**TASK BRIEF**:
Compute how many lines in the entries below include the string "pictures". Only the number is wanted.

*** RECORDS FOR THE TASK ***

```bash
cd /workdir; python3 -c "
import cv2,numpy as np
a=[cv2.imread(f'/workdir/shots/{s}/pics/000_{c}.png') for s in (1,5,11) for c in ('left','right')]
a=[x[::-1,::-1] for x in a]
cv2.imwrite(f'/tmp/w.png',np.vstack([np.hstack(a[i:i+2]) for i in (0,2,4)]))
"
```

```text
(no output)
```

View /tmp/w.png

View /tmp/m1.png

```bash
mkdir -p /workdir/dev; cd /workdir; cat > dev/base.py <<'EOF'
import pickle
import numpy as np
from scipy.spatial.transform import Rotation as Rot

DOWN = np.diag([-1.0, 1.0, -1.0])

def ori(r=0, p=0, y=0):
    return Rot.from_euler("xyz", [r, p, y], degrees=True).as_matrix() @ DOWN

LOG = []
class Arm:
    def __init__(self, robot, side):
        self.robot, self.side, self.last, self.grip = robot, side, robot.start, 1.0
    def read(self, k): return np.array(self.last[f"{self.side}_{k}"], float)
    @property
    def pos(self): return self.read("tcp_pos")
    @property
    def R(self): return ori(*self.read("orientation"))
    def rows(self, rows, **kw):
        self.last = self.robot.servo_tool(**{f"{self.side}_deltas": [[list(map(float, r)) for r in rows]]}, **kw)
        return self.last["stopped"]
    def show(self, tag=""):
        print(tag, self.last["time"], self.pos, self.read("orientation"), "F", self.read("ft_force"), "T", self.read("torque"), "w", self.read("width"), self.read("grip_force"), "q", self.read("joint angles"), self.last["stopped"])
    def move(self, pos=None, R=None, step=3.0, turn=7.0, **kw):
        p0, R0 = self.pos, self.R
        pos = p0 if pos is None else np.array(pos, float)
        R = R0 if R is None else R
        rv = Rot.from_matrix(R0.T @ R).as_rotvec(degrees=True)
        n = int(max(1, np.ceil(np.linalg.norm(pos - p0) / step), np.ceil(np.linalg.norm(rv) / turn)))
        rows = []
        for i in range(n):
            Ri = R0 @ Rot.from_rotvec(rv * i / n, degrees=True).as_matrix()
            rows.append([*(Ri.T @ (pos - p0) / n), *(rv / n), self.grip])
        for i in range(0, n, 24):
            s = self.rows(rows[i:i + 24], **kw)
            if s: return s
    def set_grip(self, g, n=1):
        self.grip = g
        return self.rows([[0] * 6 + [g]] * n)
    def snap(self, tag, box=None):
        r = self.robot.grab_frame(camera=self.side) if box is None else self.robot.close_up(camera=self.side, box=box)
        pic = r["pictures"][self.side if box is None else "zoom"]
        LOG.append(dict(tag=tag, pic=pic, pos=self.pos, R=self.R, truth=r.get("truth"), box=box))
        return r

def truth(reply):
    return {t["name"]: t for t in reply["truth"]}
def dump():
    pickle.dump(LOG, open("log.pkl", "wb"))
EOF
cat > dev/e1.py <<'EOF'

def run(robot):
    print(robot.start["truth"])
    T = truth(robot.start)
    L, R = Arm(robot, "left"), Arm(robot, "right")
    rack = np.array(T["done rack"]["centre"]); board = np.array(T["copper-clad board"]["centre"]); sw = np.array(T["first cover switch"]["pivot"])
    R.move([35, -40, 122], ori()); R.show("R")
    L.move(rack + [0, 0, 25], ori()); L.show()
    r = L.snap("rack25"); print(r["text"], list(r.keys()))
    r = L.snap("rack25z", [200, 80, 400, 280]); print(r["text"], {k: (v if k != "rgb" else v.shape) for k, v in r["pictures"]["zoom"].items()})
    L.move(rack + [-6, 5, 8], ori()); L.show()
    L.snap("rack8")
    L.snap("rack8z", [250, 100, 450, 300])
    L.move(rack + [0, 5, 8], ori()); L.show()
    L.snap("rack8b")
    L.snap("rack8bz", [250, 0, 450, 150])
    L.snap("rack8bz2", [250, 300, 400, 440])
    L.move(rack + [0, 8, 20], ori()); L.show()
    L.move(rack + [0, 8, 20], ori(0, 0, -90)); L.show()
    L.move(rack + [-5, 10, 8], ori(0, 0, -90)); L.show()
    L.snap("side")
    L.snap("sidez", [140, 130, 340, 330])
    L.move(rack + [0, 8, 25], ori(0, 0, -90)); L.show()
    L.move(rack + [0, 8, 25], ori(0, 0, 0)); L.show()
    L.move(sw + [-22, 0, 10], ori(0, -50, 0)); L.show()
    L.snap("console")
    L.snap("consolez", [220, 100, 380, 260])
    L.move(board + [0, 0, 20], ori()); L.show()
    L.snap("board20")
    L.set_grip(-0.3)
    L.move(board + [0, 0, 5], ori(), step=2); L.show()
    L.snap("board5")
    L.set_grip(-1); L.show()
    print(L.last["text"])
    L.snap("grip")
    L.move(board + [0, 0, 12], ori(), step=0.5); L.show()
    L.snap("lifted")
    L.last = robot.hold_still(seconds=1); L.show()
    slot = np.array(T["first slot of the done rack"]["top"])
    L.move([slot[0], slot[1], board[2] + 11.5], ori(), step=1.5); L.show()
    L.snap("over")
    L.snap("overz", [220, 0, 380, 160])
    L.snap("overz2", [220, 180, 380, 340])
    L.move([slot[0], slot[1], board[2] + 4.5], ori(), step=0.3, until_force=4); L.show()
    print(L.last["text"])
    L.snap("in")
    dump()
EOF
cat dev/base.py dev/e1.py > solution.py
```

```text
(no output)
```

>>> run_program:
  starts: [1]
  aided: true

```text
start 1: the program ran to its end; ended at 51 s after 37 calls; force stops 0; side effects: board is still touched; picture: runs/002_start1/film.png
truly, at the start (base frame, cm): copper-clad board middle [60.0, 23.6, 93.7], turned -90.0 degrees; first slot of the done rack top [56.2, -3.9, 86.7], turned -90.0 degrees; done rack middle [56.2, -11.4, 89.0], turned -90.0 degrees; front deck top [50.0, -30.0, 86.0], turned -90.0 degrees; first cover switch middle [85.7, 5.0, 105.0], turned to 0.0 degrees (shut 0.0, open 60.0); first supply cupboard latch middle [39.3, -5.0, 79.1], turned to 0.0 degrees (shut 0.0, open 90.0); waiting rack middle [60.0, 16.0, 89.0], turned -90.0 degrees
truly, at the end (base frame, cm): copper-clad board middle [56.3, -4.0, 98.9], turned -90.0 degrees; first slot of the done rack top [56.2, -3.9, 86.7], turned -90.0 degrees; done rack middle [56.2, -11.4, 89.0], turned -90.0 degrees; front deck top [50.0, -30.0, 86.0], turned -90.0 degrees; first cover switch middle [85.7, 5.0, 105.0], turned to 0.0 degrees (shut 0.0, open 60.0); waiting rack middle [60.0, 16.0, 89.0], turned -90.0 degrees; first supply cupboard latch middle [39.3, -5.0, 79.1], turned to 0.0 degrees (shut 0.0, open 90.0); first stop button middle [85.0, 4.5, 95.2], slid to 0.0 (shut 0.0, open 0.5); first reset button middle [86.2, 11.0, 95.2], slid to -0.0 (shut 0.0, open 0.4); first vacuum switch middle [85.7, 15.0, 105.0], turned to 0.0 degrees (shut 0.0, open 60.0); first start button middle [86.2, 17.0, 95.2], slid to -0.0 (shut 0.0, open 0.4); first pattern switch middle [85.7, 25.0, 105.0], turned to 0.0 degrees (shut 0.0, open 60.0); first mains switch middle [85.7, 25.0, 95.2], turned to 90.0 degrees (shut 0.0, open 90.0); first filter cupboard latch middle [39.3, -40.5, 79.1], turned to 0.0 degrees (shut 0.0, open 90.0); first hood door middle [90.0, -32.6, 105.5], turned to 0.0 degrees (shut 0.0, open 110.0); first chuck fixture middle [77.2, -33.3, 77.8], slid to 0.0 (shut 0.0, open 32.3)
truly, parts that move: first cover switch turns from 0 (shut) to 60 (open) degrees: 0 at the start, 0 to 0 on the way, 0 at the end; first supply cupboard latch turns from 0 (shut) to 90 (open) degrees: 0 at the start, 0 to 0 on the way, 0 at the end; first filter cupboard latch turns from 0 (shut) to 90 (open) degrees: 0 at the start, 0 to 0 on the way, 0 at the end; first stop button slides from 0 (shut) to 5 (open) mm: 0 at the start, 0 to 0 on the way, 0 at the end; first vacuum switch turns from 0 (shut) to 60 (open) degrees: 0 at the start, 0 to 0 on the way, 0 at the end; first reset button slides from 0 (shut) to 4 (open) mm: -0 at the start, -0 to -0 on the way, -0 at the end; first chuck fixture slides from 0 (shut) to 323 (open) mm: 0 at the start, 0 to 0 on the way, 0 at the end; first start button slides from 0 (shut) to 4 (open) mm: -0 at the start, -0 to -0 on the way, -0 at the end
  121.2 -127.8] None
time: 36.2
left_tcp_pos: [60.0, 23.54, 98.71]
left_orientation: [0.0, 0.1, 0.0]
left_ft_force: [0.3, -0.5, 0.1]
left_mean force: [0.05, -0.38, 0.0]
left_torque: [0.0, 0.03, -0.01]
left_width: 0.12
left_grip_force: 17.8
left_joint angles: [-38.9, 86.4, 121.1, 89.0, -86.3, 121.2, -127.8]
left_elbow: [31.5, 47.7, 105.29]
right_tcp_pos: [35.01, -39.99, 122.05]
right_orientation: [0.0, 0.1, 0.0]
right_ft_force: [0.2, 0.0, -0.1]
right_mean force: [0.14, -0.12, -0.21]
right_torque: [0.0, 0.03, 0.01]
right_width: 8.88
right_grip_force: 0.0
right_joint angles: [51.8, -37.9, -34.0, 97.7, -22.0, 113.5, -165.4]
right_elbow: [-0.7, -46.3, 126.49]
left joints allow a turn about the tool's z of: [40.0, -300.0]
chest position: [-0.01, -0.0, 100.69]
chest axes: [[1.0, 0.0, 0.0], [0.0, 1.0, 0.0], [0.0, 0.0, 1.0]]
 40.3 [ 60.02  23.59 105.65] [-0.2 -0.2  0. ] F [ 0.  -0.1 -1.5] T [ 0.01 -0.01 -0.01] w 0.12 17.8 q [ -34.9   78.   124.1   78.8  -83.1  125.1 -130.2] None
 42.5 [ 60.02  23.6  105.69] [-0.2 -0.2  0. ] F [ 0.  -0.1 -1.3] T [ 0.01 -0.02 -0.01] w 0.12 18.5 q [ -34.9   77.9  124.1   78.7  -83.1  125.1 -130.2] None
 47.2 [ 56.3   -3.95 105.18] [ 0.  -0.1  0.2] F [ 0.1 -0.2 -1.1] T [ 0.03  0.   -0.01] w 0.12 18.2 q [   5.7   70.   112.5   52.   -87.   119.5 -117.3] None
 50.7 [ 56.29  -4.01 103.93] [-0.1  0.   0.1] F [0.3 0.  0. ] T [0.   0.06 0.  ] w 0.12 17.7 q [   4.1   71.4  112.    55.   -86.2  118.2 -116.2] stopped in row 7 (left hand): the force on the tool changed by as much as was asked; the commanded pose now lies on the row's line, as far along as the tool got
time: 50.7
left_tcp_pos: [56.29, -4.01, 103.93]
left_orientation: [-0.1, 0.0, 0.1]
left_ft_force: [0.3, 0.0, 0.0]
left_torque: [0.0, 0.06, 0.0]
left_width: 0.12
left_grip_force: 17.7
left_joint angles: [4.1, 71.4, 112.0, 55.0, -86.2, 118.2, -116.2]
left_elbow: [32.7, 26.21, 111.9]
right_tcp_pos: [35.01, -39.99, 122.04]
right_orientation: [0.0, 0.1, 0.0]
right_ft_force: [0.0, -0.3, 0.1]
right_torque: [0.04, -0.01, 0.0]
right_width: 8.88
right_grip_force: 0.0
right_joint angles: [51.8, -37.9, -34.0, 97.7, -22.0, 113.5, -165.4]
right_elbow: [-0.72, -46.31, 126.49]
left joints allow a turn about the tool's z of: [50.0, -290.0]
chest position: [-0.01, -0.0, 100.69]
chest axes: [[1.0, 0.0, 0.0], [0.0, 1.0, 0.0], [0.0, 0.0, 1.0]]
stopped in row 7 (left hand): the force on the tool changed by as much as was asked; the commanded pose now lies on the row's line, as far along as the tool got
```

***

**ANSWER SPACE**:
2